La Corte di Cassazione, con la sentenza n. 18732 del 9 luglio 2024, affronta ancora una volta il tema dell’esenzione dall’imposta di successione nell’ambito del passaggio generazionale dell’imprenditore e legittima l’esenzione di cui all’art. 3, c. 4-ter D.Lgs. 346/1990, nel caso in cui venga integrato il requisito del controllo sommando le quote già detenute in proprio da un soggetto, con quelle successivamente ereditate in comproprietà.
Nel caso di specie l’Amministrazione Finanziaria aveva negato l’esenzione dall’imposta di successione a due contribuenti che avevano ricevuto in comunione ereditaria delle quote di una società usufruendo delle agevolazioni di cui all’art. 3, c. 4-ter D.Lgs. 346/1990, poiché tali partecipazioni, sommate a quelle già precedentemente detenute da ciascuno singolarmente, consentivano di integrare il requisito del controllo di cui all’art. 2359 c.c.
I giudici di primo grado e la Commissione Tributaria Regionale della Lombardia accoglievano le censure dei contribuenti e quindi l’Agenzia delle Entrate ricorreva davanti ai giudici di legittimità.
La Suprema Corte, richiamando la propria sentenza n. 7429 del 17 marzo 2021, afferma che in tema di imposta sulle donazioni, l’esenzione prevista dall’art.3 comma 4- ter del DLgs. n. 346 del 1990 per i patti di famiglia aventi ad oggetto il trasferimento di partecipazioni sociali a favore dei discendenti, va riconosciuta ai soli casi in cui esso consente agli aventi causa l’acquisizione o l’integrazione del controllo della società e condizione che quest’ultimi si impegnino, per un periodo non inferiore a cinque anni dalla data del trasferimento, a proseguire l’esercizio dell’attività.

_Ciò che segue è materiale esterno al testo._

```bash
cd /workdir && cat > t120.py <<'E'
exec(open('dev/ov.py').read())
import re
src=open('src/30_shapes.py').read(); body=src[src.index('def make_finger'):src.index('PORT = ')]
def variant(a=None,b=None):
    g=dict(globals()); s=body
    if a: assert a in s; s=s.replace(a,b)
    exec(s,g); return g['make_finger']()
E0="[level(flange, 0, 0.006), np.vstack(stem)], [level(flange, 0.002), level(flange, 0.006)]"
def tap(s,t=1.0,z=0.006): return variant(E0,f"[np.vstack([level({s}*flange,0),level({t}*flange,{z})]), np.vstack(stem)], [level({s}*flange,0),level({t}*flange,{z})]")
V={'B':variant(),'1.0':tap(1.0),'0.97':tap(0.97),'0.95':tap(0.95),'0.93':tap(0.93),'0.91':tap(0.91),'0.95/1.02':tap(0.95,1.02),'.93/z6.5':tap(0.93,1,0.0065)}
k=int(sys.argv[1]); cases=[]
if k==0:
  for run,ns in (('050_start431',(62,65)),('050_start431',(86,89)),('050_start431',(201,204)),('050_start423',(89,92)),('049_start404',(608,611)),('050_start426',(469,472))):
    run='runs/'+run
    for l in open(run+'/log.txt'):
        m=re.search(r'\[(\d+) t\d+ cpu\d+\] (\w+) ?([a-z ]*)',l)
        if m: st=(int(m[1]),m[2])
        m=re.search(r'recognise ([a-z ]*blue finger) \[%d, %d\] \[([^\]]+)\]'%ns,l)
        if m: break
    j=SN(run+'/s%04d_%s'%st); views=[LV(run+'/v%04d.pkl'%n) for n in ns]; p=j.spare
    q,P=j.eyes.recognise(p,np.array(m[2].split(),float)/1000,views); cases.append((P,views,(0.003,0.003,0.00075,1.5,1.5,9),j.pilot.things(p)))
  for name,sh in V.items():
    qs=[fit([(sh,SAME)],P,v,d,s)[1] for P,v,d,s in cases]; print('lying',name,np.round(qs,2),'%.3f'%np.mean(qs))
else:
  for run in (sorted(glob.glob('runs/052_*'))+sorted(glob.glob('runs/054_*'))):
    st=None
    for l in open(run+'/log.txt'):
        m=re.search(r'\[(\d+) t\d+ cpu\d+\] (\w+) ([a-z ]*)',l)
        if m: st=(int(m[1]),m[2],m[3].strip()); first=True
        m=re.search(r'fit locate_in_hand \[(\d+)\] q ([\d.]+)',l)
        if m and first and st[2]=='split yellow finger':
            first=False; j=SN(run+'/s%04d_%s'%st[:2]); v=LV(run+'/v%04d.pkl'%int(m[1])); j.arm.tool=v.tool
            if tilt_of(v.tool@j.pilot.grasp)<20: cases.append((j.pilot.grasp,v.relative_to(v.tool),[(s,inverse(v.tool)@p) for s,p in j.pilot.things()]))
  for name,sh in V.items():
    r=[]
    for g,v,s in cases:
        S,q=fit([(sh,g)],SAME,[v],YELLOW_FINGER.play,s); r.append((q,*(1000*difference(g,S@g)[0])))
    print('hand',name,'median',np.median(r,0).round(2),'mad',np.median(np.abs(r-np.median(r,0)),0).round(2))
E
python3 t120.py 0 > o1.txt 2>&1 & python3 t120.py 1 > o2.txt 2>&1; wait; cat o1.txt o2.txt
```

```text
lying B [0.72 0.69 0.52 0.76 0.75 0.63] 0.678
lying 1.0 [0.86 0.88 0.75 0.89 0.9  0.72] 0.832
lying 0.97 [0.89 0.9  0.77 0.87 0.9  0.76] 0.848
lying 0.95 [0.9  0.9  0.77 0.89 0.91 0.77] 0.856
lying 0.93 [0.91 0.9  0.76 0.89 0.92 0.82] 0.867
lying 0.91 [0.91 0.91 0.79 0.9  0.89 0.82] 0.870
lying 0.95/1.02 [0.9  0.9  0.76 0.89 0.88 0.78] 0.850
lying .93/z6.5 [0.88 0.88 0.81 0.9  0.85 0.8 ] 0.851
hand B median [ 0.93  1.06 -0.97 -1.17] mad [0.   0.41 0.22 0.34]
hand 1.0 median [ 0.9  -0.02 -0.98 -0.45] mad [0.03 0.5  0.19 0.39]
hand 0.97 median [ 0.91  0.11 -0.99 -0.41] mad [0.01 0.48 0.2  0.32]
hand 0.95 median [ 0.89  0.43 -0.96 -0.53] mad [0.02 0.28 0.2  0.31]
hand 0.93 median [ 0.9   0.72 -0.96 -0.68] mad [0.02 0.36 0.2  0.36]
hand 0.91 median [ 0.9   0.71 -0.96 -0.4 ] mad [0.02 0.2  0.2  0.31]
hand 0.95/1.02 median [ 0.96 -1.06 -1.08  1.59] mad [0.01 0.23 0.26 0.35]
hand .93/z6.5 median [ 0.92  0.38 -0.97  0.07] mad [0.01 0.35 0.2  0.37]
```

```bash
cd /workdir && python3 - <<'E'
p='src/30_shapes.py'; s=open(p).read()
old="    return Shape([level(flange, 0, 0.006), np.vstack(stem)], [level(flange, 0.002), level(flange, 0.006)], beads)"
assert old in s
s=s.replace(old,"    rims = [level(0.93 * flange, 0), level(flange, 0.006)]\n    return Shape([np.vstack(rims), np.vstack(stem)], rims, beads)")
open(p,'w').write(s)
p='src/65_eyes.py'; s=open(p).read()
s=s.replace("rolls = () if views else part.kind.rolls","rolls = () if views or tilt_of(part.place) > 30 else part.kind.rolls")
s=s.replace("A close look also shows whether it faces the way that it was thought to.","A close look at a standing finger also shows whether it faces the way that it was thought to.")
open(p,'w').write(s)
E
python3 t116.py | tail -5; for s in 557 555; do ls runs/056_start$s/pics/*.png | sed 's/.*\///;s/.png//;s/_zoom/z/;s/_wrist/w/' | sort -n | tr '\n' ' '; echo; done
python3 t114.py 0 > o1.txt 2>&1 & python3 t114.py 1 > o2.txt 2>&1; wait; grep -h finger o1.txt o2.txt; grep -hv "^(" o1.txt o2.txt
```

Nel caso di trasferimento a più discendenti in comproprietà, il beneficio deve essere riconosciuto a condizione che i diritti dei comproprietari vengano esercitati da un rappresentante comune che disponga della maggioranza dei voti esercitabile nell’assemblea ordinaria, essendo così realizzato l’effettivo passaggio generazionale dell’impresa mediante trasferimento del controllo di diritto dai disponenti ai discendenti.
La presenza di una comunione ereditaria di azioni non impedisce il controllo della società ai possessori delle quote. La norma non distingue, infatti, il tipo di comunione e non richiede una corrispondenza soggettiva perfetta (comunione ereditaria di azioni e singoli soci) per il controllo della società.